The United Nations, as is the case with so many organizations today, is preparing itself for the challenges and promises of the twenty-first century. Its founders recognized over 50 years ago that, in order for the United Nations to reach its goals of peace and security, development and human rights for all people, each goal would need to be pursued with equal vigour and understood as inextricably linked with the others. The year of the Fiftieth Anniversary of the Universal Declaration of Human Rights - now less than 12 months away - offers the ideal opportunity to further link human rights to the overall work of the United Nations. It allows us to prove, through the example of the current experience of the United Nations human rights programme, that the understanding of the founders of the United Nations is more important than ever: only by pursuing peace, development and human rights equally will any ultimately be achieved.
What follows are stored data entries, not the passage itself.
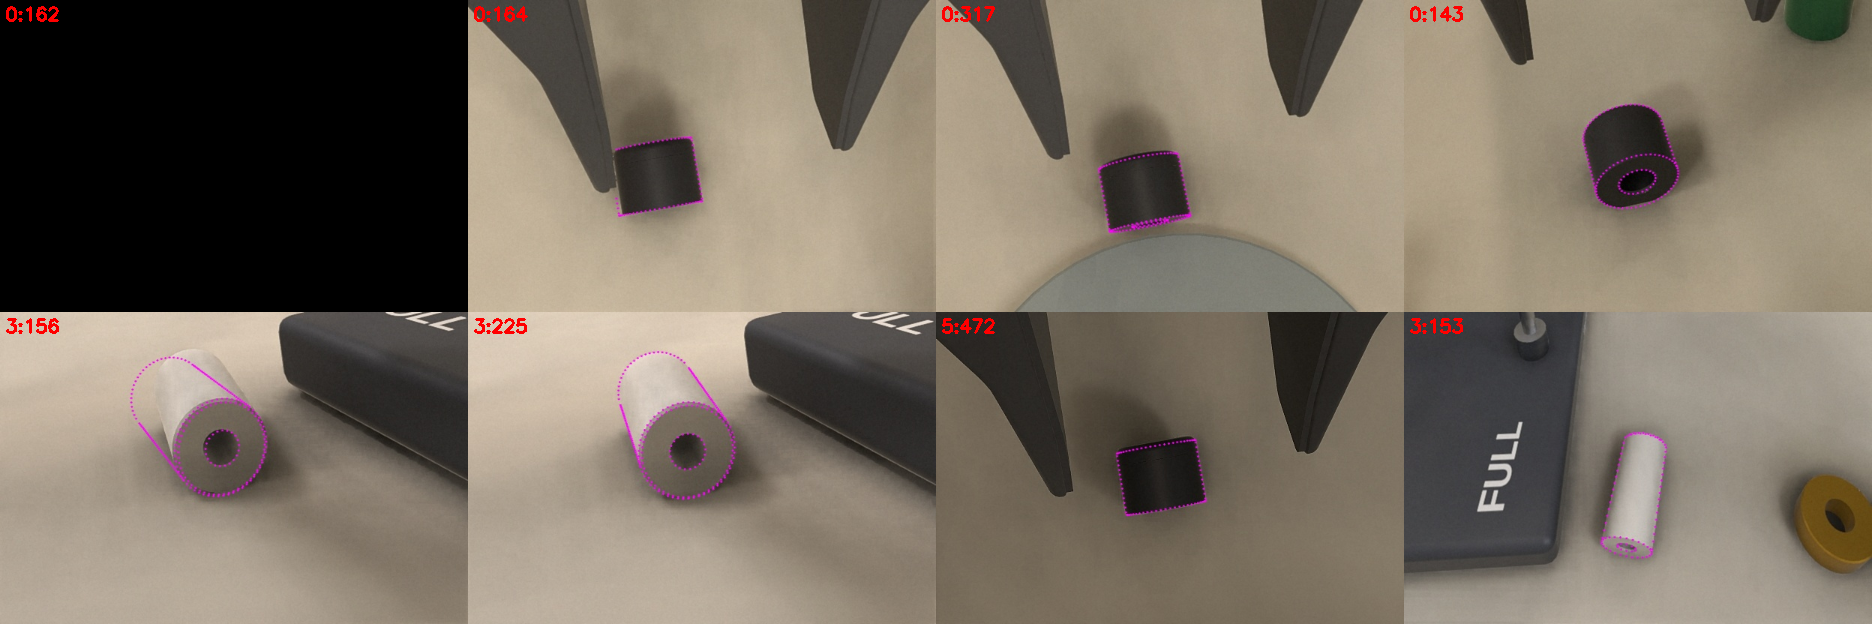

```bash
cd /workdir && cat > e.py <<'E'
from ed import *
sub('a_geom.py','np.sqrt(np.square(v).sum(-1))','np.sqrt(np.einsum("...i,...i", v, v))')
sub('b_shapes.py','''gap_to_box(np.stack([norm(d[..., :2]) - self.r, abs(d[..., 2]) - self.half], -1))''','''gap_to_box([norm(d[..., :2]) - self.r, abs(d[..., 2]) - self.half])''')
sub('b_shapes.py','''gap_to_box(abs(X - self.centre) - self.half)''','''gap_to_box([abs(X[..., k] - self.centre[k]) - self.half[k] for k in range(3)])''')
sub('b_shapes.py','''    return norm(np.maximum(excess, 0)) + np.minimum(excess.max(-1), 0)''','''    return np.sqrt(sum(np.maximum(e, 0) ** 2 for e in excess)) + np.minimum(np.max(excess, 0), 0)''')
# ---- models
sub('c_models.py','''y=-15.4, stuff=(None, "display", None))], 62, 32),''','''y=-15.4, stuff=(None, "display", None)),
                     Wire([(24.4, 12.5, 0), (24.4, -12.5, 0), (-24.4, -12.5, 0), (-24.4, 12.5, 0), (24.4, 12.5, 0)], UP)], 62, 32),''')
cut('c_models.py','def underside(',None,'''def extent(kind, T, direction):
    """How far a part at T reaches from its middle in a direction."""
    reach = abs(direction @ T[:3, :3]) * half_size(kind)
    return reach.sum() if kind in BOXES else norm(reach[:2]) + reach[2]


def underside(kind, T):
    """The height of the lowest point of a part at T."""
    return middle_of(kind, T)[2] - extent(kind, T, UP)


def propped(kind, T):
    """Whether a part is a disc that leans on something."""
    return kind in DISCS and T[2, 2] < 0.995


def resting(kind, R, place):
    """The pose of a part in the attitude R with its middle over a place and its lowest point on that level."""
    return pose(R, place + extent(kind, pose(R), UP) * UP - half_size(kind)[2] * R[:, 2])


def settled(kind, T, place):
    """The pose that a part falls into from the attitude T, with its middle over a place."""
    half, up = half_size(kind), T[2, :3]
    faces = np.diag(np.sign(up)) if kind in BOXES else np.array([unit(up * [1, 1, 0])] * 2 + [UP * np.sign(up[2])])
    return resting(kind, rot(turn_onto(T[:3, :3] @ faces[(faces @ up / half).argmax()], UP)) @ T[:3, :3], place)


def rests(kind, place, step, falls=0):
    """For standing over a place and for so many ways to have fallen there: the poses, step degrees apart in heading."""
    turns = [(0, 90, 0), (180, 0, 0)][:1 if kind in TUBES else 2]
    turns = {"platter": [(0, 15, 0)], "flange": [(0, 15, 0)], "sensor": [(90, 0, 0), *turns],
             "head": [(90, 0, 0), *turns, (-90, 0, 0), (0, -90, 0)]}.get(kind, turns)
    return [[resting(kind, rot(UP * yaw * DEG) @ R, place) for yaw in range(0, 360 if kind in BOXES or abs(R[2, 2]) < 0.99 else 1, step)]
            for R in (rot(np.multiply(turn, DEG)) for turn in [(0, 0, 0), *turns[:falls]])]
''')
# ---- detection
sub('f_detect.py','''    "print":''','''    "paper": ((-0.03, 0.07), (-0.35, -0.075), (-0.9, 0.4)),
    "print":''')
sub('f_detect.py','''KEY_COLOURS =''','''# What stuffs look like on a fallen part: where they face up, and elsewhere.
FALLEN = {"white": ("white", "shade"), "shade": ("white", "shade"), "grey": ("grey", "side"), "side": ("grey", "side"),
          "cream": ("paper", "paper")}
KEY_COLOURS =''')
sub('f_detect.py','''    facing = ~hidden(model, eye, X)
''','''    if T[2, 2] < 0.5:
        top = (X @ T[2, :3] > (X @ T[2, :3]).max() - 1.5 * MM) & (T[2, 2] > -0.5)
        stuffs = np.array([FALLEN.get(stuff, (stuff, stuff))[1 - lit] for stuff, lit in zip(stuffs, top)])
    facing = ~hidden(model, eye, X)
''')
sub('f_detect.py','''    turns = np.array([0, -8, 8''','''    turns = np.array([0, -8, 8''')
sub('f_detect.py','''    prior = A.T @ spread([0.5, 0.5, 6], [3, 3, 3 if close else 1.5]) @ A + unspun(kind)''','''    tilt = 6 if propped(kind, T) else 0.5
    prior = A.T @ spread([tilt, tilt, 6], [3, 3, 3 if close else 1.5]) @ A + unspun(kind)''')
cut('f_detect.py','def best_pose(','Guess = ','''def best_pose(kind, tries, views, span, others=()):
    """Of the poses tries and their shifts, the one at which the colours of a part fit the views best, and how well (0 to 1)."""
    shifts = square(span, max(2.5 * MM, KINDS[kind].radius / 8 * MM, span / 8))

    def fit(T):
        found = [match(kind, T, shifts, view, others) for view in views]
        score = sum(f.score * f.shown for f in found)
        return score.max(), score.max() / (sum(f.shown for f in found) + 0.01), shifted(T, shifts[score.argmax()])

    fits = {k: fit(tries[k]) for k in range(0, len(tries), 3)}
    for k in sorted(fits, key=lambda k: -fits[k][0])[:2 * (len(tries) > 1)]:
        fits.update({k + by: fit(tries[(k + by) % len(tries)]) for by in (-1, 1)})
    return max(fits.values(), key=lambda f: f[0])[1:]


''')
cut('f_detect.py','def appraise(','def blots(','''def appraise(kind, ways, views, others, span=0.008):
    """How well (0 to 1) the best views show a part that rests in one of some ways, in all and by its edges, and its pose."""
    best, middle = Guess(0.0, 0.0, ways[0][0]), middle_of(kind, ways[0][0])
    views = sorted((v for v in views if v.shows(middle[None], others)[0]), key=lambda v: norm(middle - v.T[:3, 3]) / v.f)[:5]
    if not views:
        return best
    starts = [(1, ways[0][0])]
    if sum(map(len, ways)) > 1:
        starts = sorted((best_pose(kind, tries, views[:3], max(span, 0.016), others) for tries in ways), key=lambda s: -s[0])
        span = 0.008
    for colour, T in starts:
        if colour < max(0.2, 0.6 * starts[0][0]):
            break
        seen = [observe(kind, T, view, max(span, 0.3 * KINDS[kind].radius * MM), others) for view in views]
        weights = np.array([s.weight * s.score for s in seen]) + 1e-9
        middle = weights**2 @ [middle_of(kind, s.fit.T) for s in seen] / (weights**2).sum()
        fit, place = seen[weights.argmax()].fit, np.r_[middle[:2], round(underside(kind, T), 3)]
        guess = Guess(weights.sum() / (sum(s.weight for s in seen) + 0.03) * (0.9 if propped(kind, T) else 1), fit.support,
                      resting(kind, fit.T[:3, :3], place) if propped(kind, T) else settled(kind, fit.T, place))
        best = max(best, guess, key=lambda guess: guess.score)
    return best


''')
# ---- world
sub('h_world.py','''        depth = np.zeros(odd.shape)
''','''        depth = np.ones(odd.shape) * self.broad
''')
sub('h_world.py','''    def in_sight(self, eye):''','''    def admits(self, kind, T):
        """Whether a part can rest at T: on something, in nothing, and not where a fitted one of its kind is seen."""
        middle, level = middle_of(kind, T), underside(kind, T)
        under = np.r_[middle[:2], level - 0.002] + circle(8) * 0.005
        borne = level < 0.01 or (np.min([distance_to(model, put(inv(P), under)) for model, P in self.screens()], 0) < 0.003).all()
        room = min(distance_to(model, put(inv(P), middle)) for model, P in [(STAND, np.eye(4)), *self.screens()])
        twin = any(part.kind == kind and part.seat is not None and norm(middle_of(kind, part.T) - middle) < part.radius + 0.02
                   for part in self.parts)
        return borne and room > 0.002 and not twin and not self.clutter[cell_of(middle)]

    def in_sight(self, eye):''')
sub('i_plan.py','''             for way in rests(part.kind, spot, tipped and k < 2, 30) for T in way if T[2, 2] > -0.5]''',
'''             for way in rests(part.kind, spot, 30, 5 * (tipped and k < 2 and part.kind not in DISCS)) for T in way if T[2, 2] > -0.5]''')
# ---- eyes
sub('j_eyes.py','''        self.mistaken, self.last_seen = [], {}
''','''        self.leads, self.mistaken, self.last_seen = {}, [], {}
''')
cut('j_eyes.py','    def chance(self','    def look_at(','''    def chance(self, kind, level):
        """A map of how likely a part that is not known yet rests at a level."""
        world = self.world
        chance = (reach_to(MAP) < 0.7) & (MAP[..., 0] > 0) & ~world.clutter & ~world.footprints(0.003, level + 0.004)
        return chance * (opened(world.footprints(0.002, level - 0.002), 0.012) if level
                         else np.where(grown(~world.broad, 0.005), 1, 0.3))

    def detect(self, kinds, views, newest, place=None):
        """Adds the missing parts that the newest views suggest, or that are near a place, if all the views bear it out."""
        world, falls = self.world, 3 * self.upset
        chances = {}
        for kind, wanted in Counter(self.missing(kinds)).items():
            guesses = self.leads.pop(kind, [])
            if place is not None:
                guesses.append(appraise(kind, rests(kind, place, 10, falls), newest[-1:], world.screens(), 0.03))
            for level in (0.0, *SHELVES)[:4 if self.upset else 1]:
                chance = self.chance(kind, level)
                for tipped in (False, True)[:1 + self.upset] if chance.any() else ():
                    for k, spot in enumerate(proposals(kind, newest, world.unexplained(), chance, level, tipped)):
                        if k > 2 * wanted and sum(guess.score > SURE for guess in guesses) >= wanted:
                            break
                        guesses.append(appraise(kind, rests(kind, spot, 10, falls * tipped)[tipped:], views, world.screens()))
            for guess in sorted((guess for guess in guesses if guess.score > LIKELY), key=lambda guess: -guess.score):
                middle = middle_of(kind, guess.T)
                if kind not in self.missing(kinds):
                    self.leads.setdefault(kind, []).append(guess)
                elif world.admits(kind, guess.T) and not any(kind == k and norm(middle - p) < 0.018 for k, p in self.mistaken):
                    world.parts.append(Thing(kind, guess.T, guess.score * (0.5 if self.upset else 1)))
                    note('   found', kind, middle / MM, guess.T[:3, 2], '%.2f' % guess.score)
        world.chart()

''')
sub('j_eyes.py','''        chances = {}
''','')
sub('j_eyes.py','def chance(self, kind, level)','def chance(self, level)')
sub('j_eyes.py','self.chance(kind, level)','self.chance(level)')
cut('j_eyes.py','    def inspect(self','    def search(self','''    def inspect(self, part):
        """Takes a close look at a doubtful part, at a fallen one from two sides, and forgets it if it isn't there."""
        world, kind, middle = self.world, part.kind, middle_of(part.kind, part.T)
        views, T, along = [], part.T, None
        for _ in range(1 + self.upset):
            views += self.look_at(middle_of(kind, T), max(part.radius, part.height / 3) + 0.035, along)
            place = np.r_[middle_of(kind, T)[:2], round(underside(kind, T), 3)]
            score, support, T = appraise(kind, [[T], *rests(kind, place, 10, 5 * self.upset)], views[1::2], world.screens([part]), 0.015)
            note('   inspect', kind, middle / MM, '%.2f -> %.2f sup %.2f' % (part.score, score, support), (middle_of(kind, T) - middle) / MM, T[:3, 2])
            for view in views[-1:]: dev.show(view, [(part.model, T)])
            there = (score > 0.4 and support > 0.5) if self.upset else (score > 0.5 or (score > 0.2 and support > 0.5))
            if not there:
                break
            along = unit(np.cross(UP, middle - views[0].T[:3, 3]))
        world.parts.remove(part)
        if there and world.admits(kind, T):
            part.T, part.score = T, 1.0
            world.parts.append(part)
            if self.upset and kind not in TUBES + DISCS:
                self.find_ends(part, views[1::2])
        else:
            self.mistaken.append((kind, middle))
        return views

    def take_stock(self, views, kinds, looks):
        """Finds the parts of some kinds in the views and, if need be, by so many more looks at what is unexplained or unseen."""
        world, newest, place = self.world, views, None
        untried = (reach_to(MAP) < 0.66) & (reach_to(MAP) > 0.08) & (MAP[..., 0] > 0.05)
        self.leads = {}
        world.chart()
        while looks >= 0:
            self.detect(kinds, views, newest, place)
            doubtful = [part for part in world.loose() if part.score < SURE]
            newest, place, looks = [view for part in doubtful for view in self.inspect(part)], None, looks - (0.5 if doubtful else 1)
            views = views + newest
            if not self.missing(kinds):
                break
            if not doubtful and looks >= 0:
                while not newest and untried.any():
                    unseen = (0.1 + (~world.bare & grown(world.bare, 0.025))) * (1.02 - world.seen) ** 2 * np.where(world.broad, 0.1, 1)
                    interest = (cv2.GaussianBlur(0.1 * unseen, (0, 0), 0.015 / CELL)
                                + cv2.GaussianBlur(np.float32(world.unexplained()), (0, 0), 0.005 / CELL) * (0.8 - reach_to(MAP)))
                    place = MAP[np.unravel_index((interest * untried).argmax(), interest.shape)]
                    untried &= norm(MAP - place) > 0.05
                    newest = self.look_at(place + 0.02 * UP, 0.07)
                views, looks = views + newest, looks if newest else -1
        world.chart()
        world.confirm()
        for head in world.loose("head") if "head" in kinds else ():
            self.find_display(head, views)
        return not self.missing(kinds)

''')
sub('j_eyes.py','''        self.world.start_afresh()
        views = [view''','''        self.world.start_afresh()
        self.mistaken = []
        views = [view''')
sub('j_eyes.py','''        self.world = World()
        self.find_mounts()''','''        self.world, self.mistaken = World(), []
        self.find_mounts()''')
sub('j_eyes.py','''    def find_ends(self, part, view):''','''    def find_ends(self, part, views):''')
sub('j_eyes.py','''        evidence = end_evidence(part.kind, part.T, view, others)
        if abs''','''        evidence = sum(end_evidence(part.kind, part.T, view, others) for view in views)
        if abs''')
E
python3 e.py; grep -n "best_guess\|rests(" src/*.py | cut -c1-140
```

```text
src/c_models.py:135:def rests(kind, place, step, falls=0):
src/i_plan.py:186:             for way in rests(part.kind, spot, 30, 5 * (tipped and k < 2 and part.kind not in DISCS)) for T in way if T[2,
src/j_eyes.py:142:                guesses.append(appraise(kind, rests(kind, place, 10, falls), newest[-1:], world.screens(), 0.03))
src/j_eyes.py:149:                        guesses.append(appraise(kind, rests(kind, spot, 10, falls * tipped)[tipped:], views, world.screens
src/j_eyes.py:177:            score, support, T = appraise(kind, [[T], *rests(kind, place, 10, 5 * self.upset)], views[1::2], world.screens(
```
The promise which the Universal Declaration of Human Rights symbolized at the time of its adoption today seems more possible than ever. The international community has made substantial progress over the past 50 years in the implementation of human rights concepts through the passage of nearly 50 human rights treaties and the establishment of an international human rights machinery. Yet, the Universal Declaration still serves as the example by which we measure not only our successes and shortcomings, but also the foundation upon which we continue our efforts to make all human rights a reality. As this century quickly passes away, we should not only be proud of the advances made in the protection of human rights in the past 50 years, but also be increasingly aware of what still must be done to ensure that the rights many of us now take for granted are enjoyed by all people.
Human rights are an ever-present, ongoing challenge which must be met again and again. No one can be absolutely sure of their protection from one generation to the next. Even in those places where human rights may seem most secure, the message must continue to be heard. It must not be forgotten, however, that the primary responsibility for the promotion and protection of human rights remains with Governments. United Nations agencies or nongovernmental organizations (NGOs), important as they are, could never replace Governments in the difficult task of ensuring the enjoyment of human rights for all the people of a given State or territory. Support should be offered to Governments to assist in efforts such as developing national programmes related to ratification of treaties, adopting human rights legislation and strengthening capacities for addressing the rights of vulnerable groups.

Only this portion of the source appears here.